Старый, седой Посейдон лижет усталыми волнами Эгейского моря бесконечные километры пляжей и заливов, завидую самой глубинной завистью синекожему титану Океанусу, бродящему штормами и течениями от скалистых берегов Японии до пляжей Сан-Франциско, и только поздним вечером в старой полуразвалившейся таверне, пропахшей кислым молодым вином и рыбой, где между грубо отесанных дубовых столов мелькают белые фартуки аппетитных официанток и грубые мозолистые руки портовых рыбаков, а под потолком стоит гул хрипящих голосов, споров, песен и смеха, где густой дым дешевого табака, тлеющего в бесчисленных трубках, мешается с запахом горячей рыбной похлебки с фасолью и душистым кукурузным хлебом, пахнущим самим детством, где старый одноглазый хозяин, что будто гранитная глыба стоит возле покосившейся стойки даже после двух десяток кружек неразбавленного вина и рассказывает молодым посетителям старые, забытые всем миром сказки и истории о морях и океанах, а на выщербленных временем лицах моряков и рыбаков под смехом и улыбками прячется зависть к молодости, и соленые брызги воспоминаний серебрят виски и вырезают морщины, наполняя горечью сердца и души детей Одиссея и Ясона, блуждающих бесчисленными морями в поисках желанного и далекого дома, где обязательно ждут и помнят, наполняя сердца светом далеких маяков надежды, и заставляя, стиснув зубы, тянуть непослушные канаты оснастки и до боли в суставах рвать руль на себя, несмотря на бури и шквалы, вжимающие скрипящие деревянные скорлупки лодок в бездну морских глубин, но сейчас, возле потрескивающих в очаге поленьев под истории одноглазого хозяина, с кружкой вина и миской горячей похлебки, только в сердцах слушателей звучали печальные крики береговых чаек и свист северного ветра в парусах, а старый, седой Посейдон безудержно смеется ревом прибрежных волн, что разбиваются об стертые самим временем камни пирсов и причалов маленького клочка суши затерянного на задворках Эгейского моря, а захмелевшие дети Олимпийцев и бескрайнего моря орут во всю глотку проклятия и песни на радость всех демонов морской бездны под прохудившейся крышей маленькой таверны.

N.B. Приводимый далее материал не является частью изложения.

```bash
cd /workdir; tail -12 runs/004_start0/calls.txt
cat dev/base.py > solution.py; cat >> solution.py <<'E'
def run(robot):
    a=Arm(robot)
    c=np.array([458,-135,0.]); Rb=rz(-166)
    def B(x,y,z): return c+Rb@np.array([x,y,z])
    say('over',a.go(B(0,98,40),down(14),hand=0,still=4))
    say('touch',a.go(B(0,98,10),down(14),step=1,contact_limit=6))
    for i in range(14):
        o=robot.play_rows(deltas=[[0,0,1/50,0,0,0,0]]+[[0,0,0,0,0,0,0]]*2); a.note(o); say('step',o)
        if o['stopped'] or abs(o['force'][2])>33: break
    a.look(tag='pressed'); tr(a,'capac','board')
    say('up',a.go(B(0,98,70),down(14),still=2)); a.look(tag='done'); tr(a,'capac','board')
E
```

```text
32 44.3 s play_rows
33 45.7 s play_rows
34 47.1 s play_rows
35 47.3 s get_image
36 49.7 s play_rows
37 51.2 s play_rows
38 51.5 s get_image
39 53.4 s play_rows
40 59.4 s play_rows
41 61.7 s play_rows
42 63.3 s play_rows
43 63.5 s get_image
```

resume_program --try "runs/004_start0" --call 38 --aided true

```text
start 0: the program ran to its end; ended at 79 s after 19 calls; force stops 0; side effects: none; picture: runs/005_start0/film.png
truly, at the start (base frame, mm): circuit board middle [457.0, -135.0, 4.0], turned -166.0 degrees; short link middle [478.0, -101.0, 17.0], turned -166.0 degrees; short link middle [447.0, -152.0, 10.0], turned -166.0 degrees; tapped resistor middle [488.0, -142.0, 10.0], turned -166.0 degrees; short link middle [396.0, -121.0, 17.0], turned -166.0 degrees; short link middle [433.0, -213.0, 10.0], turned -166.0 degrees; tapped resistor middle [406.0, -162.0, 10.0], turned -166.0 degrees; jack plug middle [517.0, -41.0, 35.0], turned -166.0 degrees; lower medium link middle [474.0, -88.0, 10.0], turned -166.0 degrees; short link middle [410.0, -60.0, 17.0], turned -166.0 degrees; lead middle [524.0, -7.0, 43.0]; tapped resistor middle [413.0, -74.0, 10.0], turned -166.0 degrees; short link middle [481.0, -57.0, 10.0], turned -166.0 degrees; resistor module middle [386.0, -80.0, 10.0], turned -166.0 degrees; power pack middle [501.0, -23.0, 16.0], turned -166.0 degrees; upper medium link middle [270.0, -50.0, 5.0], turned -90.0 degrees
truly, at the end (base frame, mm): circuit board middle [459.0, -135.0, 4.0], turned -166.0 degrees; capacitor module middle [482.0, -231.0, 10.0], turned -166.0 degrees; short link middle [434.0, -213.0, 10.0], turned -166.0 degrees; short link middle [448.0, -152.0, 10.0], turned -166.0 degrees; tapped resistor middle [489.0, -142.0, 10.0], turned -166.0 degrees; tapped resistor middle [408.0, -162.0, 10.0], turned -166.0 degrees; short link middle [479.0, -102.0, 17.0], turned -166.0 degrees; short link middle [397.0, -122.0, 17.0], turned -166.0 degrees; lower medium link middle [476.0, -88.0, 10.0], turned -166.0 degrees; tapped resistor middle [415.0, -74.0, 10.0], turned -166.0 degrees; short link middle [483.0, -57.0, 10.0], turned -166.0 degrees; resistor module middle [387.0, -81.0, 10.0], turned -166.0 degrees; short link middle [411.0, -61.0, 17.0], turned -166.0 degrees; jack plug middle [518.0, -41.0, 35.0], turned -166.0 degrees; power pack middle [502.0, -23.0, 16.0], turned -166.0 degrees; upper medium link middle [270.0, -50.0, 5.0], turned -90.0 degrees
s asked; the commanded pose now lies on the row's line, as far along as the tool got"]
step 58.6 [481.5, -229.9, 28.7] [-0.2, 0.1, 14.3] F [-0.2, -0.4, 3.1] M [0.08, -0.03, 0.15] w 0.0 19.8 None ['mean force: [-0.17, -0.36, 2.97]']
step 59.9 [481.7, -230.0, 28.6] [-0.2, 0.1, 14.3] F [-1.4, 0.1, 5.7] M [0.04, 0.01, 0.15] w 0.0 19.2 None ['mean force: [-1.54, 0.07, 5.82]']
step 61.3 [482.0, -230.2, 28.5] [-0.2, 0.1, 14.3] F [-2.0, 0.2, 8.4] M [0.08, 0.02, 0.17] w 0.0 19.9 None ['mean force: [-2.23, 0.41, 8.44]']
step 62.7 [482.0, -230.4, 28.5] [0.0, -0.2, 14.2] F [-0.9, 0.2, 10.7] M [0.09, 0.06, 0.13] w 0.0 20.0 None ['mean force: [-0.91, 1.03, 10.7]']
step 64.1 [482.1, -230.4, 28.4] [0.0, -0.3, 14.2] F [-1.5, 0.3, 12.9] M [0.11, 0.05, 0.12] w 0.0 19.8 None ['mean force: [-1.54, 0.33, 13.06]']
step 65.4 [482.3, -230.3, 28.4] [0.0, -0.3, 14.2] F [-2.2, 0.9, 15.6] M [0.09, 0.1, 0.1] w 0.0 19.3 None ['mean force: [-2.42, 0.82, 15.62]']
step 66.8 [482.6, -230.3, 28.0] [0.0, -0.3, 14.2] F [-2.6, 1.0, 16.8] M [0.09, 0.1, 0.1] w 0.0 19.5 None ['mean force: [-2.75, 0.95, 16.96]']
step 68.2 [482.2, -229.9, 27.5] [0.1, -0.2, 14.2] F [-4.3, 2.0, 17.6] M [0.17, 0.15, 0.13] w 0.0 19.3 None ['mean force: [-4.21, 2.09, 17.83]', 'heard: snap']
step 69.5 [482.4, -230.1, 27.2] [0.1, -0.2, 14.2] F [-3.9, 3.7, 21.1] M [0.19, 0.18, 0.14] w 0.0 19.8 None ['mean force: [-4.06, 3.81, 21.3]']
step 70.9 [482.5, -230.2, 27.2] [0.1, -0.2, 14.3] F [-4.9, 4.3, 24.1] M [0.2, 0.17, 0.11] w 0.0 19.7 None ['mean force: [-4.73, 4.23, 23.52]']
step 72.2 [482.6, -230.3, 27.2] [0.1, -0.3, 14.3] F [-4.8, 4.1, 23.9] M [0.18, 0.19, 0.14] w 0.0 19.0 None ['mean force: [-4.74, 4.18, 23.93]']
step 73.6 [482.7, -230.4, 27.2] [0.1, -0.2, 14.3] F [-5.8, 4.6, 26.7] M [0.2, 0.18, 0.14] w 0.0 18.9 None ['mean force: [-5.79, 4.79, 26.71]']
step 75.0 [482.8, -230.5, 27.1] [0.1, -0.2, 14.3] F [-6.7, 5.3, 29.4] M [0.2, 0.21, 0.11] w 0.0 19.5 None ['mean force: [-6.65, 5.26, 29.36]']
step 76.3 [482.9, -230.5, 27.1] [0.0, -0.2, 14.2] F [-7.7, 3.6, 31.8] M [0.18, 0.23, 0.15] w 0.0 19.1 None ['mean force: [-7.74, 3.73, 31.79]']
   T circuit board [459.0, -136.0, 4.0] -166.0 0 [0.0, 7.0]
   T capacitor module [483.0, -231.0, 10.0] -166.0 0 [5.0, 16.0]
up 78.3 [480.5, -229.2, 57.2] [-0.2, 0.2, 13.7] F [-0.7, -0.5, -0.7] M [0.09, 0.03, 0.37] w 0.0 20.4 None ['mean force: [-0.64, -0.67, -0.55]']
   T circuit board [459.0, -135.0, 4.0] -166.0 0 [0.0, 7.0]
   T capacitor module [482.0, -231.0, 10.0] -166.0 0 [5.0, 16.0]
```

Незаметный тестовой файл на рабочем столе с малоприметным названием temp наполняется моими словами и мыслями, обрастая шелухой эмоций и чувств, будто немой крик души становится трудно читаемым набором печатных символов в кодировке кириллицы. Появляются абзацы и разметка страницы, меняются размеры и параметры шрифта Times New Roman, страницы принимают свою очередность, и будто сам хаос души обретает систему и логику.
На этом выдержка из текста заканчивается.